My concern is that an agent might think the second paragraph is backstory when it's not, it's part of the novel. if it looks like backstory, that only makes me wonder about the question above even more.....you know it "shouldn't" be there and you know it doesn't sell well....so why are you wanting it in there? But it definitely doesn't look right in present tense.

I really like my query. I really like my sense of humor. But if I'm hoping to seduce my wife or make my kids feel better, all that matters at that time is if THEY like my sense of humor. So, you liking your query is immaterial--what matters is if you can make agents like it.The function of starting with the phone call is to introduce conflict from the get-go. If done chronologically, it seems a bit boring, which is why I changed the novel in the first place. this may be, but that makes it sound, to me, like your query starts at the call and moves forward, not back.

I hope this isn't confusing. I know agents don't like backstory in queries but I'm not sure how else to do it. by skipping the backstory......again, I haven't seen it and i would encourage you go get your posts and put it in QLH, but right now the format sounds more like a darling than an attribute, or even a necessity

Thanks!

quicklime
01-10-2012, 08:36 PM
as one more thought, are you sure this is a query and not a synopsis?

for example, depending how my day is written and if I like foreshadowing, scene setting, etc., my day may begin with me getting up to piss, and it taking forever to start and me having to run the water....then i eat my wheaties, drive to work, pee three times before noon in thready trickles, etc.....my QUERY begins at three thirty, when, during a routine physical, the doctor tells me he discovered I have an enlarged prostate, and I am at high familial risk for prostate cancer. the rest may well be part of the story, but my query starts with the cancer, and me having some decisions to make....and m query does not go backward from there to the timid tinkling

Drachen Jager
01-10-2012, 09:35 PM
Present tense period, full stop.

jcmoto
01-10-2012, 09:36 PM
Thanks for the response. I probably put too much info in the original question. Mostly I want to know how to incorporate 'going back in time' in a query. About half of my novel occurs in the present and half in the past.

For example:

A phone call wakes her in the middle of the night. It's her ex...

She met him on the beach...

With the knowledge that he's sick, she goes to him...

Obviously this is way simplified. But does it make more sense? I can't say she gets his phone call, then she meets him. But I want to start with the call to show the conflict and provide a 'hook'. I just don't want the past tense to look like backstory when it's actually the meat of the novel.

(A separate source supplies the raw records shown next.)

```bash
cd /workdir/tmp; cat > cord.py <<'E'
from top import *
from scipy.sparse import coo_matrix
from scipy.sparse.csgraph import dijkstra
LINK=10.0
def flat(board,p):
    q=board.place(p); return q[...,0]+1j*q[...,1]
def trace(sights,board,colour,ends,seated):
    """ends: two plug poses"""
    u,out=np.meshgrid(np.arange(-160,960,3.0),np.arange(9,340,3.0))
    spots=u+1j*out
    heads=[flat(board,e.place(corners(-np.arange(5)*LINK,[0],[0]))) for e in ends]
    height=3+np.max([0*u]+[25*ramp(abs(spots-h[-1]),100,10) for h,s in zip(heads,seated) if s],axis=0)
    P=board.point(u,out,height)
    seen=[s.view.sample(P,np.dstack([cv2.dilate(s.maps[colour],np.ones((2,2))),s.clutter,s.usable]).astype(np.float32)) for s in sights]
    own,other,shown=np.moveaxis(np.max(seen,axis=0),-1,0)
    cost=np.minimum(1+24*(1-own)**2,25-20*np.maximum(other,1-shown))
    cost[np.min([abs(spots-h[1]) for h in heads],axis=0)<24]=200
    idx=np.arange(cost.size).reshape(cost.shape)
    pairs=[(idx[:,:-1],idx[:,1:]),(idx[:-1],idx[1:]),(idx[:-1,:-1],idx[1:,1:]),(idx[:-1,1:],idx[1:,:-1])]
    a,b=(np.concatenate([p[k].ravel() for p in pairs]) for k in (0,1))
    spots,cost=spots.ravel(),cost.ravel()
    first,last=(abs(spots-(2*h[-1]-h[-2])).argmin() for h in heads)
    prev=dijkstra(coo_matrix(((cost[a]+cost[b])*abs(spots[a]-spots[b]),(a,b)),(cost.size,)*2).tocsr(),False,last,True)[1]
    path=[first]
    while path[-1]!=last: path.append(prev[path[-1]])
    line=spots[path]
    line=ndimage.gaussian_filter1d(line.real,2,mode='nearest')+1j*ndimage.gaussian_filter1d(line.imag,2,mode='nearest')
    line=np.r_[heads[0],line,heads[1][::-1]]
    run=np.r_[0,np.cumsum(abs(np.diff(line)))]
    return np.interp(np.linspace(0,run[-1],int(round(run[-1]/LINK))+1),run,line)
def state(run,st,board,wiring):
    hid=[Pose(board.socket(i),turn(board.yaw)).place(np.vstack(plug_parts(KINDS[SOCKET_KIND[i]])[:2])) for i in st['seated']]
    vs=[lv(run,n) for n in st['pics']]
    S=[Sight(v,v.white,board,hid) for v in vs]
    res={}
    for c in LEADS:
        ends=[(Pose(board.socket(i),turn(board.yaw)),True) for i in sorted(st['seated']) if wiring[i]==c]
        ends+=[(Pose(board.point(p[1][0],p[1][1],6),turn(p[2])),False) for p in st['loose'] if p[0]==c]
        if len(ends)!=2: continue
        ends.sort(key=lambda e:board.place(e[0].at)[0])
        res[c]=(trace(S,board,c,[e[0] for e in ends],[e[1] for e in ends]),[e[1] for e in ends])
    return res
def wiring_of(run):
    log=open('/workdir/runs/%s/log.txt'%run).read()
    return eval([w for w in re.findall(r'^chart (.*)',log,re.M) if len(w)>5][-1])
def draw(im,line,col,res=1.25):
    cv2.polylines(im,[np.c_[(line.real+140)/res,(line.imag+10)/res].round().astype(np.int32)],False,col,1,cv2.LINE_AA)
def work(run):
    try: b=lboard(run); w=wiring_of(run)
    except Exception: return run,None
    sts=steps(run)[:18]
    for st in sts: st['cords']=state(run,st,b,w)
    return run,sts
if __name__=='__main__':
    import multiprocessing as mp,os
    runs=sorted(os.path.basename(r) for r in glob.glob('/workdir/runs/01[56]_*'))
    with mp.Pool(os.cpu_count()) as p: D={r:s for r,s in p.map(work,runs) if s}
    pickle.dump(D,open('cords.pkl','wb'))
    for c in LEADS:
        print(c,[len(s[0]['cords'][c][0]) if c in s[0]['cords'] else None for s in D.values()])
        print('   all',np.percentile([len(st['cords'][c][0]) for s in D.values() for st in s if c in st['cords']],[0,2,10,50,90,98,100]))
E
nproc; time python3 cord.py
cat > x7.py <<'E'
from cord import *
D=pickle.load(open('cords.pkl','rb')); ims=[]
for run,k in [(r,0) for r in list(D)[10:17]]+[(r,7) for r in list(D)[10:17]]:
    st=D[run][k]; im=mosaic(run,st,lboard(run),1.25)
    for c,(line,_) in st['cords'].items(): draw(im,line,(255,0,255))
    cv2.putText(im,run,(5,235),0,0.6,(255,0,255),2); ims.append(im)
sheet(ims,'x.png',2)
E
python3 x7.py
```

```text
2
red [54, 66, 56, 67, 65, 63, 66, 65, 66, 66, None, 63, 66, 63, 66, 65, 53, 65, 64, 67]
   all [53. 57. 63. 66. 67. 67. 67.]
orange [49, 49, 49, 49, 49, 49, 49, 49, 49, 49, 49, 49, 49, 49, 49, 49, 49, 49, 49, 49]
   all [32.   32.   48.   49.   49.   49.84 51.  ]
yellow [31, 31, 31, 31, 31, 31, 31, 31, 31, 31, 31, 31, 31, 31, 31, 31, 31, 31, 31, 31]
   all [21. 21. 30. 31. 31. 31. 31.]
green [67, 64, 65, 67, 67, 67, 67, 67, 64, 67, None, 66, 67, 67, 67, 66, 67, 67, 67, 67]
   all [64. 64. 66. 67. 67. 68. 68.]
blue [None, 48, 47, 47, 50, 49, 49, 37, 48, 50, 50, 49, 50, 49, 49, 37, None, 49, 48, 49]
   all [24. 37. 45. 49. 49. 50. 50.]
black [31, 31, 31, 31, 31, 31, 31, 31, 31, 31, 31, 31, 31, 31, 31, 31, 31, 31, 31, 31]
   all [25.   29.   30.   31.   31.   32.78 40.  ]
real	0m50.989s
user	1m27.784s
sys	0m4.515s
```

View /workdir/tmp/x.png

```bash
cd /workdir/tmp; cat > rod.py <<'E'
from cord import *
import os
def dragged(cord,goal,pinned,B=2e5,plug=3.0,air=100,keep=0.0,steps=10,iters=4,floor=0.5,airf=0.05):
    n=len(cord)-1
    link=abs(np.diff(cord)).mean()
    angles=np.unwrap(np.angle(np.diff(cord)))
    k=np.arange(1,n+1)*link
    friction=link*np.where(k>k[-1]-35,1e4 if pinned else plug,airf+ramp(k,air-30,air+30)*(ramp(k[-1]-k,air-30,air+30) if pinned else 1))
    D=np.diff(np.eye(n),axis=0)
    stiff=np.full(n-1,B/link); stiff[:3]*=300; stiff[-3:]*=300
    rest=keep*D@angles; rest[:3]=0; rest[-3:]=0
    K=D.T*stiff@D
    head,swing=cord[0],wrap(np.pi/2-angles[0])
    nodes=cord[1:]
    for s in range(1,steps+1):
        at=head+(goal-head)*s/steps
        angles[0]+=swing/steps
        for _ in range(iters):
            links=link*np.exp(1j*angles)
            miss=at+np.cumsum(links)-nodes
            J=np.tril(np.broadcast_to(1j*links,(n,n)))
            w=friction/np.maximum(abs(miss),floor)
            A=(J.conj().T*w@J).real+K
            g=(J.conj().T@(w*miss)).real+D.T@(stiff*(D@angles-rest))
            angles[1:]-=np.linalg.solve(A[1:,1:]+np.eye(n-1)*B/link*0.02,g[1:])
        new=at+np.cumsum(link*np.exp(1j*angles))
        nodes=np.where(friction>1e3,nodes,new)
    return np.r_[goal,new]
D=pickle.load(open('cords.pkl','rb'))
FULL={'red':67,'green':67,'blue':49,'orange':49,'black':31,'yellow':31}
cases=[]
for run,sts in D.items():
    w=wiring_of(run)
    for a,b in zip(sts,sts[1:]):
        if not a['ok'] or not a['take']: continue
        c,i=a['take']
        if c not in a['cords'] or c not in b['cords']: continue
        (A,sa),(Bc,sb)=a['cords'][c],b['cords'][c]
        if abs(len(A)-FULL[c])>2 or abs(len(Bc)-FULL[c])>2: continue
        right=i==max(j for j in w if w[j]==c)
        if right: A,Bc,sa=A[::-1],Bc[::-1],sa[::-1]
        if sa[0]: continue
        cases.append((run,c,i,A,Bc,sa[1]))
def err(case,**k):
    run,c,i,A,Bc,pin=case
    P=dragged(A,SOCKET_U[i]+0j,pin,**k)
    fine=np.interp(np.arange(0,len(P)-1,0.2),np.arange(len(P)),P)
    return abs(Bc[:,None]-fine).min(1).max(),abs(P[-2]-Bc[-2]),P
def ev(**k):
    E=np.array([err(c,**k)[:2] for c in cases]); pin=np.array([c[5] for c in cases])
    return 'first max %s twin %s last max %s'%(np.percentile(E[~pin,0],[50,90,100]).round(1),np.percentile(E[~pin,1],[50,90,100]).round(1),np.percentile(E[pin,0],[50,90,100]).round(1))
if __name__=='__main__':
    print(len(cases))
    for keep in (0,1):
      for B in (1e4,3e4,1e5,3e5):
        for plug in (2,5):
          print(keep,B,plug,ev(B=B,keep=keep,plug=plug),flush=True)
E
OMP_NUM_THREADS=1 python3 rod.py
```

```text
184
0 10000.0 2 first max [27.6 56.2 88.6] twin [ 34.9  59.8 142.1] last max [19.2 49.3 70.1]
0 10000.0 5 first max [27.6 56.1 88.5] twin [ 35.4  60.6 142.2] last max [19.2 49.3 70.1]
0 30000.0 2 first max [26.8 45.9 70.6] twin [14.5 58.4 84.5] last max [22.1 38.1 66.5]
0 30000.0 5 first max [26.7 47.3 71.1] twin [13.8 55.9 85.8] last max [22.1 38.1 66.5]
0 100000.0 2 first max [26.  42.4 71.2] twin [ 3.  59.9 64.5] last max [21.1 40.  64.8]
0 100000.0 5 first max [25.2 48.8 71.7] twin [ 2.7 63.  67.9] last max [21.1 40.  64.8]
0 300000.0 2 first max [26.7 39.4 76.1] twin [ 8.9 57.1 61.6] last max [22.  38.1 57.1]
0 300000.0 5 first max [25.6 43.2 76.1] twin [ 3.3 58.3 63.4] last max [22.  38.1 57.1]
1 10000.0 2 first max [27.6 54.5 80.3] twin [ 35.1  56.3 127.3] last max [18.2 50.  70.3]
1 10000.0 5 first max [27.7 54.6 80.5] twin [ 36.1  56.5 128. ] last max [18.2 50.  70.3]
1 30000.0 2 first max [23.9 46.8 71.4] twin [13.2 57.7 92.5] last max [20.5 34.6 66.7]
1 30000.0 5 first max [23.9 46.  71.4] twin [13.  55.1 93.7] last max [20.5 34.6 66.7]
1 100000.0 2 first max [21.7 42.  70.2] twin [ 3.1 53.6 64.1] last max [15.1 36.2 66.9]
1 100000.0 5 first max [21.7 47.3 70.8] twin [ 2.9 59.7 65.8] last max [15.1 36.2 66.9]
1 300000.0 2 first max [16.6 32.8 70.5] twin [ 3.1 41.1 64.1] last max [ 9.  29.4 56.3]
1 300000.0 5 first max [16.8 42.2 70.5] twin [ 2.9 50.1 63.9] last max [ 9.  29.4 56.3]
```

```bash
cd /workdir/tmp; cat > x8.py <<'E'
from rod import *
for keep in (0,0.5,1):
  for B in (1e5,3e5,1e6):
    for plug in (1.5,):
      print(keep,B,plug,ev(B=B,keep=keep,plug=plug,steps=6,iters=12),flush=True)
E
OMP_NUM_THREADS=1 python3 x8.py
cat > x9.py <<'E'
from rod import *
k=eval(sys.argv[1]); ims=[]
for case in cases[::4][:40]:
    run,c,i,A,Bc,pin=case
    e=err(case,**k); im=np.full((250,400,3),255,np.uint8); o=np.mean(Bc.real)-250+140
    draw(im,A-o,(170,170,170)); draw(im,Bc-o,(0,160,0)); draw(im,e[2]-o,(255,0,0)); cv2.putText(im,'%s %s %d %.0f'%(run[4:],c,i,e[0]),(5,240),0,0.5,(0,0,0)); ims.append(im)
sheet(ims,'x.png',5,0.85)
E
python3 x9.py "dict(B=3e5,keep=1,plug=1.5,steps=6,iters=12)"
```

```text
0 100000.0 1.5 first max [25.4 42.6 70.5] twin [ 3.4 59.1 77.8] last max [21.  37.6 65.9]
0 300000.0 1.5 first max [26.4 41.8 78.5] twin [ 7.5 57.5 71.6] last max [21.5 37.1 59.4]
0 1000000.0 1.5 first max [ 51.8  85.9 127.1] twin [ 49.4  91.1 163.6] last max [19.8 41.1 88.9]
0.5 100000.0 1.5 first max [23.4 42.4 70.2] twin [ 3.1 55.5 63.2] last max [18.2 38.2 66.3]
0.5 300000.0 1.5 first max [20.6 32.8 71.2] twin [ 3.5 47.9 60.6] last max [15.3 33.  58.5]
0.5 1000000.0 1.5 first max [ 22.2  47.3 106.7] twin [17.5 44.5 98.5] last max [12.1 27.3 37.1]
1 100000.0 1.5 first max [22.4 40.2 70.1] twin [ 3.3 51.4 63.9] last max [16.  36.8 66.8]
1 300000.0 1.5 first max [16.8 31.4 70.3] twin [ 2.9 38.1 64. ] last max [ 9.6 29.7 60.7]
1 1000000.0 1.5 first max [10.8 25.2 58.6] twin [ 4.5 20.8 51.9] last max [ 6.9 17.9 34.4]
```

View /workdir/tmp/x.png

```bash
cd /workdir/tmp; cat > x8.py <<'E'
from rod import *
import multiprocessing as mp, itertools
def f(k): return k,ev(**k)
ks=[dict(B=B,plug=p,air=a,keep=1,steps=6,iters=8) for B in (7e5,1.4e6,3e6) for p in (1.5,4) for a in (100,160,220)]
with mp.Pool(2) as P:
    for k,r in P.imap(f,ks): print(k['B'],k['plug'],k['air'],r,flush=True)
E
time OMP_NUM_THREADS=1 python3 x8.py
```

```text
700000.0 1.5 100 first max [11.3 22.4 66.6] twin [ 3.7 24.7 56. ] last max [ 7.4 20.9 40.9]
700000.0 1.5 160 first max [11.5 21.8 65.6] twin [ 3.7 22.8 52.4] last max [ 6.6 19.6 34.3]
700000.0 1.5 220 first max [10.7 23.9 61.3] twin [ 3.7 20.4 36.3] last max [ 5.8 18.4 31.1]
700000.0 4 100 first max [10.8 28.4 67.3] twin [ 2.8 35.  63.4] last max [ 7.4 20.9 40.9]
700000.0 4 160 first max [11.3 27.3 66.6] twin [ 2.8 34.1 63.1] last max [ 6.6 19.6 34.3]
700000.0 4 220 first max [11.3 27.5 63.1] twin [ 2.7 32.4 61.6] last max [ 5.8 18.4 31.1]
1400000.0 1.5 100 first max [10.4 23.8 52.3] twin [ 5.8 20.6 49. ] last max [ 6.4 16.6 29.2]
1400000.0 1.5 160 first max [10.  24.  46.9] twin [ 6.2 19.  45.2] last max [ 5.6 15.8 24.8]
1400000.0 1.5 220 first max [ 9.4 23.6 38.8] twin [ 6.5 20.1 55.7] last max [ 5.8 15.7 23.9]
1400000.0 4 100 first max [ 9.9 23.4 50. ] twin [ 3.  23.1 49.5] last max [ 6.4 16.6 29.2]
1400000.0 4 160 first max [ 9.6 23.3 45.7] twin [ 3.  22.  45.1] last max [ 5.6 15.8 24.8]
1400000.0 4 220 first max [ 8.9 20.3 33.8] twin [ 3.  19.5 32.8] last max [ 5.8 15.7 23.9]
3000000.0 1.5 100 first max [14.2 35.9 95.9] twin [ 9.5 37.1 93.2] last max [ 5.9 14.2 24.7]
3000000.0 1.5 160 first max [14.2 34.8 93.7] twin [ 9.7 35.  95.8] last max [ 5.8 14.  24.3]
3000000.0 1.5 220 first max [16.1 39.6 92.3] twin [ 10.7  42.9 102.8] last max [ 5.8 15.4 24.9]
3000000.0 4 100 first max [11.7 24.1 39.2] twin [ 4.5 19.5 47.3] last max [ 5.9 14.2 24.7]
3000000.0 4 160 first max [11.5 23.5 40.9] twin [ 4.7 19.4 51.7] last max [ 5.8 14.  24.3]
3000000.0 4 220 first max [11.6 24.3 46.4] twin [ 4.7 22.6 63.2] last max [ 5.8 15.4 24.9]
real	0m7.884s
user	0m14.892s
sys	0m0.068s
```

Could be I'm way overthinking this. Probably the case.

quicklime
01-10-2012, 09:41 PM
it does make more sense, but then, like my prostate cancer analogy, your story begins with her reluctantly agreeing to visit an ex that hurt her, or whatever......FOR THE QUERY, we don't need to know they met in cabo and screwed like muskrats, or that his pecs were dreamy, or that they had their first real date at a Red Sox game or whatever else......that's all backstory. It may have a place in the novel, but it is a ginormous albatross around your query's neck, pulling it down

jcmoto
01-10-2012, 09:53 PM
Okay, yep, wrapping my head around that now. It makes perfect sense. It's always the most obvious answer that seems to completely evade me. Back to the drawing board.